You walk in and there’s this big horseshoe counter. Everyone sits at the counter. And it’s very popular so it’s always crowded. As a result, there are always people standing behind you, hovering, waiting to take your seat. I find this incredibly unnerving. So when I go to the Apple Pan, unless it’s a real off-time, I find myself wolfing down my food as fast as I can.  (New Yorkers having lunch in Manhattan know of what I speak.)   And yet, I look around and there are others at the counter who have finished their lunch and their drink and are just sitting there reading a book completely oblivious to the six angry people breathing down their necks. Hope they never need the Heimlich Maneuver.

Other examples: being in a public bathroom while someone is jiggling the door. I’m sure there are folks who sit on the john, check their email, and maybe even bring a magazine. I want to kill those folks.

In a car. I’m about to get out of a parking space. There is a car waiting for the space. There are seven cars stopped behind him. I don’t leisurely get in the car, touch up my make up, take a few sips from my Starbucks, scroll through my playlists until I find one I want to listen to, readjust the side mirrors, program my GPS, turn on the engine, put on the brake lights and then for no reason whatsoever just pause for another three minutes. If another car is waiting I get in and GO.
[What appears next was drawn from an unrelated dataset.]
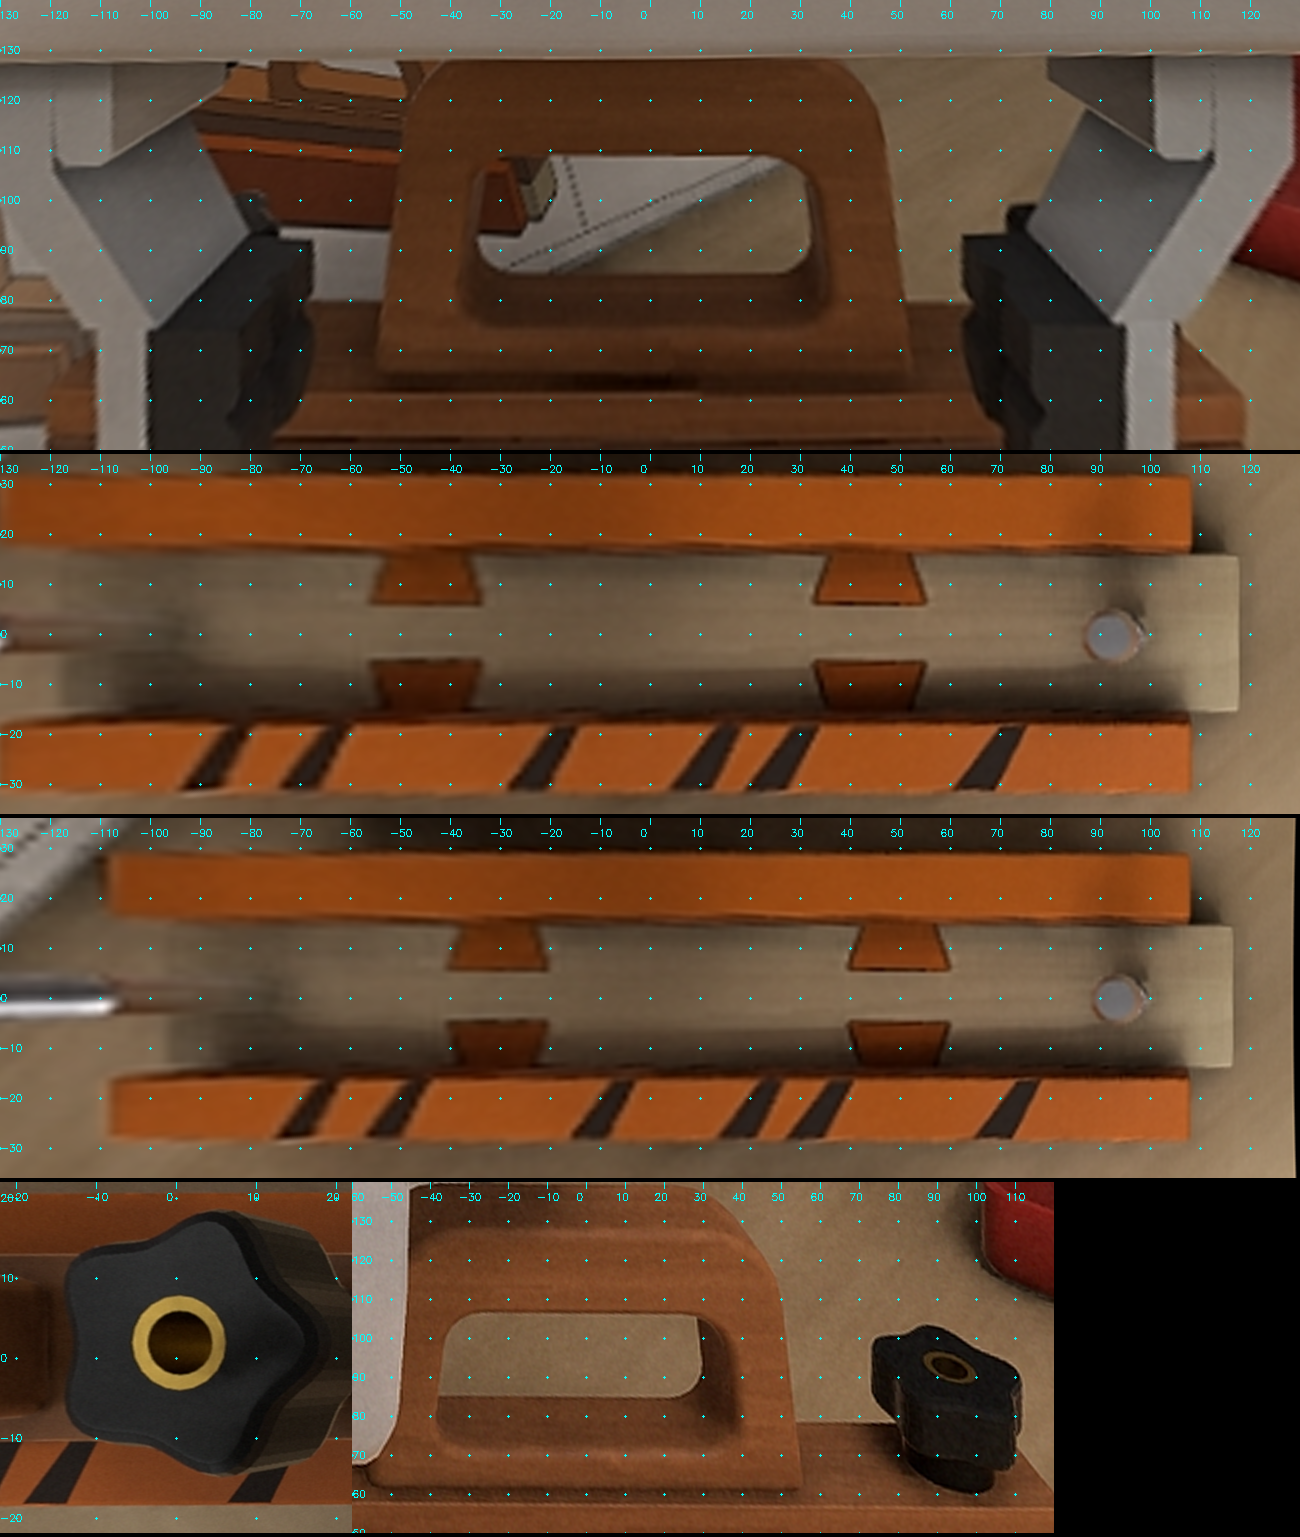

There are many other examples (feel free to add yours) but you get the idea. The point is this drives me batty, probably battier than it should.

Is it just me?

And sorry if I offend, but I wish it were EVERYBODY.

42 comments :

JED said...

This reminds me of a story a friend told me. Around Christmas, when the parking lots are always full, he was walking out to his car loaded with packages when a car drives by. The guy in the car pantomimes to him asking if my friend is leaving. My friend motions, "Yes," and the car followed him. The problem was, my friend forgot where he had parked in the huge lot. So, the car had to follow him around until he remembered where his car was and he could pull out so the following car could take his space.

Janet Ybarra said...

Sorry, Ken, I'm the mirror opposite. I don't dawdle, but I don't want to be rushed, either.

If I'm in a restroom, I hate someone outside endlessly fiddling with the knob as if that will get me to go faster.

Just imagine me as Father Mulcahy in "None Like It Hot," bath brush in hand saying, "It's my turn for a bath and I'm taking it."

E. Yarber said...

Obliviousness to others seems to be a default feature in a significant percentage of Westsiders.

There's the situation where someone parks on the street and opens their car door to incoming traffic. You'd expect the parkee to get in and out quickly. I once saw two women happily congratulating one another with a door wide open blocking half a lane. Vehicles were backed up for two blocks as drivers tried to merge left while that pair rattled on gleefully to one another with no sign of stopping.

The indoor version of such sport is played by shoppers who make a habit of parking their carts in a diagonal fashion blocking the entire aisle. They'll be damned if they'll let some stranger crowd them by walking past, leaving the rest of us to wind up backtracking and negotiating the maze as best we can. More than once I've decided that a jar of Bob's Big Boy Seafood Sauce simply isn't worth trying to breach such a barrier, and the economy suffers by that much.

Jim S said...

You're not wrong Ken. Places like the Apple Pan really depend on customer turn to keep the lights on. There is a local diner near where I live. Every now and then I like to buy a real, physical newspaper and sit down at the diner and read it with my meal. But I always say to the wait staff that they should let me know if they need my table or booth for new customers who have come in.

They appreciate the fact that I understand their needs, and I try to make sure I hit the diner during its non-peak hours.

Not all restaurants are Starbucks. People need to realize that.

But in the end, it's up to the restaurant to let customers know when it's time to go.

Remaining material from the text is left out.